The following sequence of examples show how, by default, TIMESTAMP values written to a Parquet table by an Apache Impala SQL statement are interpreted differently when queried by Spark SQL, and vice versa.

The initial Parquet table is created by Impala, and some TIMESTAMP values are written to it by Impala, representing midnight of one day, noon of another day, and an early afternoon time from the Pacific Daylight Savings time zone. (The second and third tables are created with the same structure and file format, for use in subsequent examples.)

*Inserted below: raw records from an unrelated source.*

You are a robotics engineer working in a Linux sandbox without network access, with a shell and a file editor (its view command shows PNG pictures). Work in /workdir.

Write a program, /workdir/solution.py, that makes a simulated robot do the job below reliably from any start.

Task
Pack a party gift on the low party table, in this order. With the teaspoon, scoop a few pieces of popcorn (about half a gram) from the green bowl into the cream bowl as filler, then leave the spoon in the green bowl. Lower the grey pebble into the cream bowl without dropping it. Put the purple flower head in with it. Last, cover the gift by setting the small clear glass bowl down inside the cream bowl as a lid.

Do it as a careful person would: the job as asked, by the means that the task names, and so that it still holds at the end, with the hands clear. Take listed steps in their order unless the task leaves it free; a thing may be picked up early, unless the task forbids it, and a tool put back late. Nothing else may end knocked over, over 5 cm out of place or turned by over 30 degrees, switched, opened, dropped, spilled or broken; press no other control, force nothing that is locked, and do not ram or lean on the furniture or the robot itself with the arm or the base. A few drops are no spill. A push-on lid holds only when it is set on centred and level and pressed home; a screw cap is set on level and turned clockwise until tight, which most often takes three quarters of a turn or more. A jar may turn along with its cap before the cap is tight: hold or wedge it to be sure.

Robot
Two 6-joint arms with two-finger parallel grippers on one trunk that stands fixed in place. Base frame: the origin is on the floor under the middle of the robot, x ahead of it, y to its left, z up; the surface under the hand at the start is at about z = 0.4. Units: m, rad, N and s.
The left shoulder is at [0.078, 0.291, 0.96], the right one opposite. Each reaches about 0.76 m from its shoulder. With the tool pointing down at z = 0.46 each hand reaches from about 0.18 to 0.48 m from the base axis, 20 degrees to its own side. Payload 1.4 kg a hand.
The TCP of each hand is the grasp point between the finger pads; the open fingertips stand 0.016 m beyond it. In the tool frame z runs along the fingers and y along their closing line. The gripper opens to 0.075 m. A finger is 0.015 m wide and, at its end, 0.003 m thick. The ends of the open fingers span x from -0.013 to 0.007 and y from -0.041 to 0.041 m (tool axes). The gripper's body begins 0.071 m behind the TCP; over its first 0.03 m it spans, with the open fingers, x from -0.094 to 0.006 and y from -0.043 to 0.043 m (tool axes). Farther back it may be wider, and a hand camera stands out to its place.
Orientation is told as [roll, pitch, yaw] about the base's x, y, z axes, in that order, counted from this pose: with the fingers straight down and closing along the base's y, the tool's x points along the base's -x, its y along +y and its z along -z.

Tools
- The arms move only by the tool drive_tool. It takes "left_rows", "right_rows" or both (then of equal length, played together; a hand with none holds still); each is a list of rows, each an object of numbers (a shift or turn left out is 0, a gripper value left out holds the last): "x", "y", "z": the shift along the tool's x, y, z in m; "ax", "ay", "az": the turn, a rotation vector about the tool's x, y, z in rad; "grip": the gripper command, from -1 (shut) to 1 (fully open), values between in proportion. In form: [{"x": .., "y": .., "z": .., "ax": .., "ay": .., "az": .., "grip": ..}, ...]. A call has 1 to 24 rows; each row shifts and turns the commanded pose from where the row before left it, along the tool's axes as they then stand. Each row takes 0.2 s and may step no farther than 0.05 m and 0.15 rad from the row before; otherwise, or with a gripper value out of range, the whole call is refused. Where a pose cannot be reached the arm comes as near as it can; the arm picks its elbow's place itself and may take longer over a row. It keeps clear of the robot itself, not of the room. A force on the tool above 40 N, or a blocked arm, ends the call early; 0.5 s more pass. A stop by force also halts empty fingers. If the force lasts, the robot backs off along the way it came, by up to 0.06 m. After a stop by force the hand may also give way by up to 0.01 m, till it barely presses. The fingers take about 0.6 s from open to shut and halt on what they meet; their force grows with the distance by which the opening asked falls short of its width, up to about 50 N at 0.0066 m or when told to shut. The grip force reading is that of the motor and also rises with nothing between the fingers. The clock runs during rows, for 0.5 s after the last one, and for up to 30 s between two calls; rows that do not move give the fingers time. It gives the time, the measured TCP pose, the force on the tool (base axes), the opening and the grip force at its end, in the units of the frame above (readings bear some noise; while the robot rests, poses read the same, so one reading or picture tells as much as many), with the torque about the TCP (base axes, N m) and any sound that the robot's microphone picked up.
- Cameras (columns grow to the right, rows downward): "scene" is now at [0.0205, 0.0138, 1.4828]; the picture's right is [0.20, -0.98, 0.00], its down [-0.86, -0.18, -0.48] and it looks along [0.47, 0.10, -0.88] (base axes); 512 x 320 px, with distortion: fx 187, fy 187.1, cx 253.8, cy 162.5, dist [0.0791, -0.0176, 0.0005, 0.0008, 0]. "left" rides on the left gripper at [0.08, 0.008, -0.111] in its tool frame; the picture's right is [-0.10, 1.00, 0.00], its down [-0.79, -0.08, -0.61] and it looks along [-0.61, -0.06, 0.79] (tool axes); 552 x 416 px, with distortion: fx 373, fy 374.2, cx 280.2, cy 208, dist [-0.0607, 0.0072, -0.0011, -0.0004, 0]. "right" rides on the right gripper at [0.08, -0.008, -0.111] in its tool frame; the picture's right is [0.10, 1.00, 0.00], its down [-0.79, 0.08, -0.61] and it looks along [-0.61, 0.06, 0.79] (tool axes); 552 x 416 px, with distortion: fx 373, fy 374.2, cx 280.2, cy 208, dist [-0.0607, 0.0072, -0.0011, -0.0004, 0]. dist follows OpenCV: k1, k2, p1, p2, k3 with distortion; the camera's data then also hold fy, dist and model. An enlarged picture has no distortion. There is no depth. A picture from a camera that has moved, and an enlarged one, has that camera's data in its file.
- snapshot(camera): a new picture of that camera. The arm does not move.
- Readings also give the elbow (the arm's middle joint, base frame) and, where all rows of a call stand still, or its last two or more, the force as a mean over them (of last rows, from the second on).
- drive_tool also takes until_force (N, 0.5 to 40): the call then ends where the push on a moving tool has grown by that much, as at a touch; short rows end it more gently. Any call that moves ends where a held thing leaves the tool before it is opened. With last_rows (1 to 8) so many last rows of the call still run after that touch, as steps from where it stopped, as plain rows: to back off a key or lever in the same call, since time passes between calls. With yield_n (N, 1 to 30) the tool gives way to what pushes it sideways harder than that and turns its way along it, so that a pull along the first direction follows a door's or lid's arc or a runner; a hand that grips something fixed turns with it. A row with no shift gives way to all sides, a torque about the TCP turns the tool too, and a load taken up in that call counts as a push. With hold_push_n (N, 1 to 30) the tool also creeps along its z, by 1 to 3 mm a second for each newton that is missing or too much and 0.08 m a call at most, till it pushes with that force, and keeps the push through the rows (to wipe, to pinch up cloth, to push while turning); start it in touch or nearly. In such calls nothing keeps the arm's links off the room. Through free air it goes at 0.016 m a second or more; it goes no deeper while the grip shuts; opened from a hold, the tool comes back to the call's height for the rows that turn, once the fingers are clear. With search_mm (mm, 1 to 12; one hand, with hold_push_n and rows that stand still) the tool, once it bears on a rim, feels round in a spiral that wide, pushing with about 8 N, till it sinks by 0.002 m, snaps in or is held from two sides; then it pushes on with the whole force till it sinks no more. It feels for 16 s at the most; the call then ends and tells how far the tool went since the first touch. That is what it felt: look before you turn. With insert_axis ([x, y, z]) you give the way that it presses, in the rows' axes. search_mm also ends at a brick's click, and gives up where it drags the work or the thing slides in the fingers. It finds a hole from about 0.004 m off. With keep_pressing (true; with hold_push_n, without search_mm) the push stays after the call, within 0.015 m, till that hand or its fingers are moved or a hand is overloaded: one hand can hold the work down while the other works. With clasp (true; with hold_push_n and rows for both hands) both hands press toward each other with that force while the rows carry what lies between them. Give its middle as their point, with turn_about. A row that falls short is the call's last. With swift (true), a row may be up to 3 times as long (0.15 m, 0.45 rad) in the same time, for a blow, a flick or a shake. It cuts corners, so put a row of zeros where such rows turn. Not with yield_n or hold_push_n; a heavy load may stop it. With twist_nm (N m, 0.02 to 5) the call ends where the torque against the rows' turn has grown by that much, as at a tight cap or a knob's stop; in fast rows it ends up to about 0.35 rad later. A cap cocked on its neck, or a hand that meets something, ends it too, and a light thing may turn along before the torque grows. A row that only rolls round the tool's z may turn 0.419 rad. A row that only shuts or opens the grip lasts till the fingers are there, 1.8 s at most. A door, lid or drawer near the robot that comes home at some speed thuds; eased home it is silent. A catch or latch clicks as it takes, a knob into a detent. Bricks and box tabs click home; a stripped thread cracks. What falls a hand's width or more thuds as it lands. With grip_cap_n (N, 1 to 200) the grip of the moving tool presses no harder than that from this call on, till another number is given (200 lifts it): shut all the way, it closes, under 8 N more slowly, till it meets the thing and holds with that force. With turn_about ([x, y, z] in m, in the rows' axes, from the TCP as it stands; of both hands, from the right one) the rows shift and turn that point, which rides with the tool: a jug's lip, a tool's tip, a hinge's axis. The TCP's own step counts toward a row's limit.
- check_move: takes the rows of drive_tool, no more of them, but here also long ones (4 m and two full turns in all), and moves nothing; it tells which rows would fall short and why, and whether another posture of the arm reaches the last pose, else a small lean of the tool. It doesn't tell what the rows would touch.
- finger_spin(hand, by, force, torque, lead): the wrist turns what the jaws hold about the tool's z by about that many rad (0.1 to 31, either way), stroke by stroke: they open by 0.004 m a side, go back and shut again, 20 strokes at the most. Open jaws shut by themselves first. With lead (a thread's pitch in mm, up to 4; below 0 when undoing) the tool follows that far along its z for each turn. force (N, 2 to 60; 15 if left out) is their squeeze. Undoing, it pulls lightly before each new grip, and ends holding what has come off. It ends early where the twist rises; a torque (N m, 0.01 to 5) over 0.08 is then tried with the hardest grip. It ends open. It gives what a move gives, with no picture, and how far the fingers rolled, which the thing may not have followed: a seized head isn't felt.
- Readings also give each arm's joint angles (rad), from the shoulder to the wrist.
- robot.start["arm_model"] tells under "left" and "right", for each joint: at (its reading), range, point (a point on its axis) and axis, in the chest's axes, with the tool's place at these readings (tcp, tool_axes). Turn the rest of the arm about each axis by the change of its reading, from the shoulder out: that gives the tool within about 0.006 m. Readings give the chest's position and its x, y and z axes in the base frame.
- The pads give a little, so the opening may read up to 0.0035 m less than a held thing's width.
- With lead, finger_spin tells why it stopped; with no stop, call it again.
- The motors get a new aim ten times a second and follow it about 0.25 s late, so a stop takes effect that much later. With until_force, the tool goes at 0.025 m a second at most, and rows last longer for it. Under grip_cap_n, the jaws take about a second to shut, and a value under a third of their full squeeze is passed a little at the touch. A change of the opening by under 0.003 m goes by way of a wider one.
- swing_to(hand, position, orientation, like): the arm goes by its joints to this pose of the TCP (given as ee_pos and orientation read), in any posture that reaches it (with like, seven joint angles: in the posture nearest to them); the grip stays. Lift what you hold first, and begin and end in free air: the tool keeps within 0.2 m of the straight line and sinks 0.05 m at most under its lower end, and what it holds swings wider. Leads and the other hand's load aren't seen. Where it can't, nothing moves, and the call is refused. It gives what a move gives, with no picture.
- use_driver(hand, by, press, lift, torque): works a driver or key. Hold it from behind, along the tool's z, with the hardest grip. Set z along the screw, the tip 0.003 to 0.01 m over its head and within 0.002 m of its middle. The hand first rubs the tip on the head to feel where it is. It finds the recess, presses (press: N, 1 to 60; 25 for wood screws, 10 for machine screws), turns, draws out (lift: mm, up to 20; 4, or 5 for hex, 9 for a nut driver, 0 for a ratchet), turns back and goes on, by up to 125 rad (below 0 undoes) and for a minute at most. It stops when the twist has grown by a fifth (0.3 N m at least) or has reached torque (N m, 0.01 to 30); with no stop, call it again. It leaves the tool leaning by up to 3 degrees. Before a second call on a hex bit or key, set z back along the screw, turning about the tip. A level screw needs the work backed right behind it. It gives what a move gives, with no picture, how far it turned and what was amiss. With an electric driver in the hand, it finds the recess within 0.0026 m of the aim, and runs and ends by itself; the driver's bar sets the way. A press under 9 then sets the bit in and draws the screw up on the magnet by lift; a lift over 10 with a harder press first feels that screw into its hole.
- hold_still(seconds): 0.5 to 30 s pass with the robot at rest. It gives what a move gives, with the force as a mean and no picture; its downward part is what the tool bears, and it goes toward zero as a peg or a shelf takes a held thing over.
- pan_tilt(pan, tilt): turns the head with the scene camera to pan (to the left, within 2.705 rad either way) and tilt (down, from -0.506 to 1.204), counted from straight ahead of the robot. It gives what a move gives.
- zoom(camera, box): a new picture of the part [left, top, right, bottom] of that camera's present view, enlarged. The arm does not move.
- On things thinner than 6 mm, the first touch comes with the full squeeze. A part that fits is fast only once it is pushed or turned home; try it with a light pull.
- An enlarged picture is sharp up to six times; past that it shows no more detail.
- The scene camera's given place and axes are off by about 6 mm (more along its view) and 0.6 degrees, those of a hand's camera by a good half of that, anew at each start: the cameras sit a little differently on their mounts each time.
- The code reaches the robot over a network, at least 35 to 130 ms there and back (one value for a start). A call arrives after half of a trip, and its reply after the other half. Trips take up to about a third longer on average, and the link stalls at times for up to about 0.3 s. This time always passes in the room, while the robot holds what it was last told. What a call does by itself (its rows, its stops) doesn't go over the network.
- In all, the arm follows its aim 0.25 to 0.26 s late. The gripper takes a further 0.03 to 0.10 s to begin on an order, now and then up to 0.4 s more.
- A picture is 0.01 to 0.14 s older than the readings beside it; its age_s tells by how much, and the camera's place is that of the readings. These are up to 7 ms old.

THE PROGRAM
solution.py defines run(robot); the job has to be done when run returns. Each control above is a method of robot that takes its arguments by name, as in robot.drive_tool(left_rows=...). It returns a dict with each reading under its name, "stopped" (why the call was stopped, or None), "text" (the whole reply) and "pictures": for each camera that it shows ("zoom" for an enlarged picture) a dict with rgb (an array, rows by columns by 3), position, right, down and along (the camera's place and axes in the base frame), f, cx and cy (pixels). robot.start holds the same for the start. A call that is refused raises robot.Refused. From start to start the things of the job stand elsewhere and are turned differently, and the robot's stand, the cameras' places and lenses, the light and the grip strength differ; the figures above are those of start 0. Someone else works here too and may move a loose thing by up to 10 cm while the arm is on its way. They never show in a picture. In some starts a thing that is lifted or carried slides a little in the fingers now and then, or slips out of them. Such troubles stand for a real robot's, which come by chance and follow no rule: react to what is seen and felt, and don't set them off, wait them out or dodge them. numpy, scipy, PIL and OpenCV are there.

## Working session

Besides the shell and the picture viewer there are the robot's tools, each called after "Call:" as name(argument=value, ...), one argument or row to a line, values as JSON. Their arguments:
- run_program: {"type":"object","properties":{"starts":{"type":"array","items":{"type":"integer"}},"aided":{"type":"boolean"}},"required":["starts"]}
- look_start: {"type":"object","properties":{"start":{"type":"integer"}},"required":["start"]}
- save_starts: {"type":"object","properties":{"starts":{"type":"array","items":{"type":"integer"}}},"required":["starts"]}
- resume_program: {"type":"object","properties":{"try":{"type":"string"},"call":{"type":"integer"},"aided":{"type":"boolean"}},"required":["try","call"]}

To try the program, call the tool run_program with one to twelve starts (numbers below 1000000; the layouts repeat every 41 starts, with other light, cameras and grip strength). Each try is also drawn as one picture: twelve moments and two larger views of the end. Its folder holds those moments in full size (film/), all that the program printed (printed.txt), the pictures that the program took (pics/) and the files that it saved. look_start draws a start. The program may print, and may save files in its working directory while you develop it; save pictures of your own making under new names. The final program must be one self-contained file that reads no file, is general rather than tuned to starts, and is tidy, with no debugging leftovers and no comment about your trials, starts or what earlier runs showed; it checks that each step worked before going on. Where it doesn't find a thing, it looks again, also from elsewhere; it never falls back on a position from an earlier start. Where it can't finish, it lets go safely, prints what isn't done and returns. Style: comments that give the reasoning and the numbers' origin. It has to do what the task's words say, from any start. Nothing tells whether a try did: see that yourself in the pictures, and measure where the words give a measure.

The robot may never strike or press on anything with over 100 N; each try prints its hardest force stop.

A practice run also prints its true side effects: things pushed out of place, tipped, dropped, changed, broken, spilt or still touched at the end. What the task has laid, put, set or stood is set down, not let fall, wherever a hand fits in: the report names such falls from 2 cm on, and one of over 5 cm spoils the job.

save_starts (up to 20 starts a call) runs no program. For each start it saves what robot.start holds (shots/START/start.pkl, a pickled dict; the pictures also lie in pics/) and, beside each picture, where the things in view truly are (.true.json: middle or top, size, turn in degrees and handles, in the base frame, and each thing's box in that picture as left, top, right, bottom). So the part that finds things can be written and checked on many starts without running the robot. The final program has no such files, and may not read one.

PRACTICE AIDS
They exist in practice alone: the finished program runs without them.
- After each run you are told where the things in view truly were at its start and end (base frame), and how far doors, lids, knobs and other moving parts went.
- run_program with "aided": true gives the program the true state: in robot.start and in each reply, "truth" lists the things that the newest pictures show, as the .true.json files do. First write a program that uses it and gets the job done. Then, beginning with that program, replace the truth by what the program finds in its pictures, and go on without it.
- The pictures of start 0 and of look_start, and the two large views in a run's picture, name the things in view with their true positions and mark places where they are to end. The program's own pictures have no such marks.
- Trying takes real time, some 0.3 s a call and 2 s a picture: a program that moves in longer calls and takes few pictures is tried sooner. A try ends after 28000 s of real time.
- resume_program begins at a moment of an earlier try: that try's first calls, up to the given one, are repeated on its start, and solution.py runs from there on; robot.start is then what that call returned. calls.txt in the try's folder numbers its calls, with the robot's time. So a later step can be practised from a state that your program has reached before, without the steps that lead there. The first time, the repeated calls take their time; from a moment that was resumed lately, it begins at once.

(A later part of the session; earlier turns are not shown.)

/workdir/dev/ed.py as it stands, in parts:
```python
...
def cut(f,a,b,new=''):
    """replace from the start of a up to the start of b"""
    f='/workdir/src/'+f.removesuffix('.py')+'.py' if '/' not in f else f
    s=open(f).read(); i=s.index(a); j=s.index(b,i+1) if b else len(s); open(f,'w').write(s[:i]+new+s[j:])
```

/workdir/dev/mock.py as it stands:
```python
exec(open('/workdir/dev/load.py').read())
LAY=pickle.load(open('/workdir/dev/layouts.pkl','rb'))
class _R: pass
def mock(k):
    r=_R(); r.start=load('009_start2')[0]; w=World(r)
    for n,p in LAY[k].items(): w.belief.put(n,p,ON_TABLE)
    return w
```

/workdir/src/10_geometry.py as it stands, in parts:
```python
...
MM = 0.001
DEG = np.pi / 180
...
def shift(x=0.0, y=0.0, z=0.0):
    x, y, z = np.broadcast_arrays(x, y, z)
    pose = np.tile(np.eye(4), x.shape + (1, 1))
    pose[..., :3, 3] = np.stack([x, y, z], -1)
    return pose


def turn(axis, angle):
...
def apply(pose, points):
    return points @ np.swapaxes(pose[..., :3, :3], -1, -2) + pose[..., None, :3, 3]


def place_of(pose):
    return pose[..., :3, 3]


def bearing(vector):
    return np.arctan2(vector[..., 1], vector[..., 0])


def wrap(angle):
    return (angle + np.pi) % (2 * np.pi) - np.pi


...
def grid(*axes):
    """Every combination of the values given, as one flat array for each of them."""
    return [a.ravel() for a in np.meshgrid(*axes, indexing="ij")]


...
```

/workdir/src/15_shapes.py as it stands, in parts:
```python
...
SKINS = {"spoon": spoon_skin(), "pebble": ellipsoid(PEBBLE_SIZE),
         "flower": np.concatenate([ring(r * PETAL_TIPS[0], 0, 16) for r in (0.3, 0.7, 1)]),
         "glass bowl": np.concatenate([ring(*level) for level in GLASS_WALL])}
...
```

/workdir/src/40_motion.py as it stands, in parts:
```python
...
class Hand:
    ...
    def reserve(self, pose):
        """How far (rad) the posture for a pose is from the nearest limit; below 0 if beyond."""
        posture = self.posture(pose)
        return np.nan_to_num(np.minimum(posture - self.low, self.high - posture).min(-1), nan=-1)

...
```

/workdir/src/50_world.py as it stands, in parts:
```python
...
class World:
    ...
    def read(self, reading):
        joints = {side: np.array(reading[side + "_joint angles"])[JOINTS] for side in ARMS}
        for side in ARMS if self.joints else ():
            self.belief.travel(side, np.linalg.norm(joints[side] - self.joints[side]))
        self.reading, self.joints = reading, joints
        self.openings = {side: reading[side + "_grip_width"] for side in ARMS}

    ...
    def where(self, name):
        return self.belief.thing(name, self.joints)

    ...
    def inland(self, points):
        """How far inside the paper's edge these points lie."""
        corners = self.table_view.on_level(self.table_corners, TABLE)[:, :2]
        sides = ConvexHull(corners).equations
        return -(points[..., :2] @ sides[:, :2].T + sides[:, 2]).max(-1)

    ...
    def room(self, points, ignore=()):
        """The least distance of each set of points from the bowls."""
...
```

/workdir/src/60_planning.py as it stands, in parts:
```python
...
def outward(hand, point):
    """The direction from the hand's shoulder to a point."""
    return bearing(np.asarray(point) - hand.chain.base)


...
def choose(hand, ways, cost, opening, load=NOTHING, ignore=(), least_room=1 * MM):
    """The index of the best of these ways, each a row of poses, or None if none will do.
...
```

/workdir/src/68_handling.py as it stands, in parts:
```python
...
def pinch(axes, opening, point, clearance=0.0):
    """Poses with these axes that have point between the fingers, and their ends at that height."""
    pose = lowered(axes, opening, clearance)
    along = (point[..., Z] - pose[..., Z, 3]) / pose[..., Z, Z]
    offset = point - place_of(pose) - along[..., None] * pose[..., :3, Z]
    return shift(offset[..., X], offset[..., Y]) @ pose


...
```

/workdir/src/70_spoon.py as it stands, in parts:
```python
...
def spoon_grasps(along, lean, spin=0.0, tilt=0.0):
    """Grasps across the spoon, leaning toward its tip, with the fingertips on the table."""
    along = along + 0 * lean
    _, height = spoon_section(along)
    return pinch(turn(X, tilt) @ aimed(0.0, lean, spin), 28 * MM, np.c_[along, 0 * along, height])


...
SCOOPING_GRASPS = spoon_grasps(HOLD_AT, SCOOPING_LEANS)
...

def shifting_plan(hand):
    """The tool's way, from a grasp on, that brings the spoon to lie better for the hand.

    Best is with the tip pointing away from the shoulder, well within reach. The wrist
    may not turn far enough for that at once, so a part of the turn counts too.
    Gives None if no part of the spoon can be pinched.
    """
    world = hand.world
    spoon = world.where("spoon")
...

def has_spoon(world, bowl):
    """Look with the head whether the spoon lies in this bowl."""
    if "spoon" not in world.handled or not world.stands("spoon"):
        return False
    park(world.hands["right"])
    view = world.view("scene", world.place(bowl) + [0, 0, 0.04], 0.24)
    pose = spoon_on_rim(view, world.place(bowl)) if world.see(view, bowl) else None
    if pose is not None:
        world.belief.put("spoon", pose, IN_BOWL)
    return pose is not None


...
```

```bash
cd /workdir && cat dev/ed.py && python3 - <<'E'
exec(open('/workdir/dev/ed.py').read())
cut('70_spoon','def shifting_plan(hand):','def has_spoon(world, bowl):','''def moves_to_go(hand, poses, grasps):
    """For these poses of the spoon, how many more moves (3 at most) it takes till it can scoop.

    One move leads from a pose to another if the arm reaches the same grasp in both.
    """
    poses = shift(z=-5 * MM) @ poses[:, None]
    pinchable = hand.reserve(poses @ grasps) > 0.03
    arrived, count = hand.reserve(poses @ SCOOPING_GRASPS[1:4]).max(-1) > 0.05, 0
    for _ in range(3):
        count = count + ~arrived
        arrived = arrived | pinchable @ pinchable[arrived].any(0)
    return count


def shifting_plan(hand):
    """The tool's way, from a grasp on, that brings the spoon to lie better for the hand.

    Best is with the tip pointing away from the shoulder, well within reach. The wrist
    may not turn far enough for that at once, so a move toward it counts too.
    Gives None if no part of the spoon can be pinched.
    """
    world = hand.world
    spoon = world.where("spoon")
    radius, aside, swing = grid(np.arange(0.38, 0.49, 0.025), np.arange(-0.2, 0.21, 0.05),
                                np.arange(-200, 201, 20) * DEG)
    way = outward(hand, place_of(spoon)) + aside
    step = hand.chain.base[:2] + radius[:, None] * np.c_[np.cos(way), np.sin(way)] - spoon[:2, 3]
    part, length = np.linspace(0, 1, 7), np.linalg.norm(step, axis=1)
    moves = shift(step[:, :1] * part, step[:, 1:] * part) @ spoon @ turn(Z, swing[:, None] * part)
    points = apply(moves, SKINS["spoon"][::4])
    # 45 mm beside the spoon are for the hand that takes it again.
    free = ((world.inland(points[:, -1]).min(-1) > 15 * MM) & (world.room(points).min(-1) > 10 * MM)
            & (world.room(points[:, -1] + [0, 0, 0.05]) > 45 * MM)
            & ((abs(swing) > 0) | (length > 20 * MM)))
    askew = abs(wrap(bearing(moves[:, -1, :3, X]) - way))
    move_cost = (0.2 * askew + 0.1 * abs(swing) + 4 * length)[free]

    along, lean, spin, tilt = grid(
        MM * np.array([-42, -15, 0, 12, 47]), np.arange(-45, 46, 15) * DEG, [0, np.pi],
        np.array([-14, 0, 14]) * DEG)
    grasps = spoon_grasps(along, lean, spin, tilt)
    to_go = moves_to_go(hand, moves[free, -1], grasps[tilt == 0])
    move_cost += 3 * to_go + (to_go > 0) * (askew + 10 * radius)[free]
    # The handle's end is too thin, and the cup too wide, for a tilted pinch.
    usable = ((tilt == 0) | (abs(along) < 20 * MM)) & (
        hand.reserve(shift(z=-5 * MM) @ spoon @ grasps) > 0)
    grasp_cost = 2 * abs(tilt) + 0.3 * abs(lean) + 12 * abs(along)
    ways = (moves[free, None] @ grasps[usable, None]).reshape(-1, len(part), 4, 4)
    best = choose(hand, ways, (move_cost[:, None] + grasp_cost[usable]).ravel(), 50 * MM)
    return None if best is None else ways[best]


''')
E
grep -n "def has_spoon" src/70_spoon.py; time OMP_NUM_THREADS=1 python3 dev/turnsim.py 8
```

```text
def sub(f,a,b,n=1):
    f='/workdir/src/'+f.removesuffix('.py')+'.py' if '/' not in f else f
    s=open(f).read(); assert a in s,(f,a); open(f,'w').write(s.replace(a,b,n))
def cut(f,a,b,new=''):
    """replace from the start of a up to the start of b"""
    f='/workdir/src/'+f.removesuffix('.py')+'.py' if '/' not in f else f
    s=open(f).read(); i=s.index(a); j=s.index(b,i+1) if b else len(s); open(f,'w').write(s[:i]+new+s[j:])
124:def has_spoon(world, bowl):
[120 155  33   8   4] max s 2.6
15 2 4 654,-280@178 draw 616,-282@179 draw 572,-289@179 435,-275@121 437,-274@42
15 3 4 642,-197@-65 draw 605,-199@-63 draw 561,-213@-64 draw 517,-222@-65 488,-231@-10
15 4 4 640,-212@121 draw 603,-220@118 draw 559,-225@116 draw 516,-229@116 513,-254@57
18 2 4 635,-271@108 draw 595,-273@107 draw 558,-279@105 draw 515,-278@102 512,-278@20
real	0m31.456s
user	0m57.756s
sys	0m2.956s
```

[localhost:21000] > create table parquet_table(t timestamp) stored as parquet;
[localhost:21000] > create table parquet_table2 like parquet_table stored as parquet;
[localhost:21000] > create table parquet_table3 like parquet_table stored as parquet;
[localhost:21000] > select now();
+-------------------------------+
| now()                         |
+-------------------------------+
| 2018-03-23 14:07:01.057912000 |
+-------------------------------+
[localhost:21000] > insert into parquet_table
                  > values ('2018-03-23'), (now()), ('2000-01-01 12:00:00');
[localhost:21000] > select t from parquet_table order by t;
+-------------------------------+
| t                             |
+-------------------------------+
| 2000-01-01 12:00:00           |
| 2018-03-23 00:00:00           |
| 2018-03-23 14:08:54.617197000 |
+-------------------------------+

By default, when this table is queried through the Spark SQL using spark-shell, the values are interpreted and displayed differently. The time values differ from the Impala result set by either 4 or 5 hours, depending on whether the dates are during the Daylight Savings period or not.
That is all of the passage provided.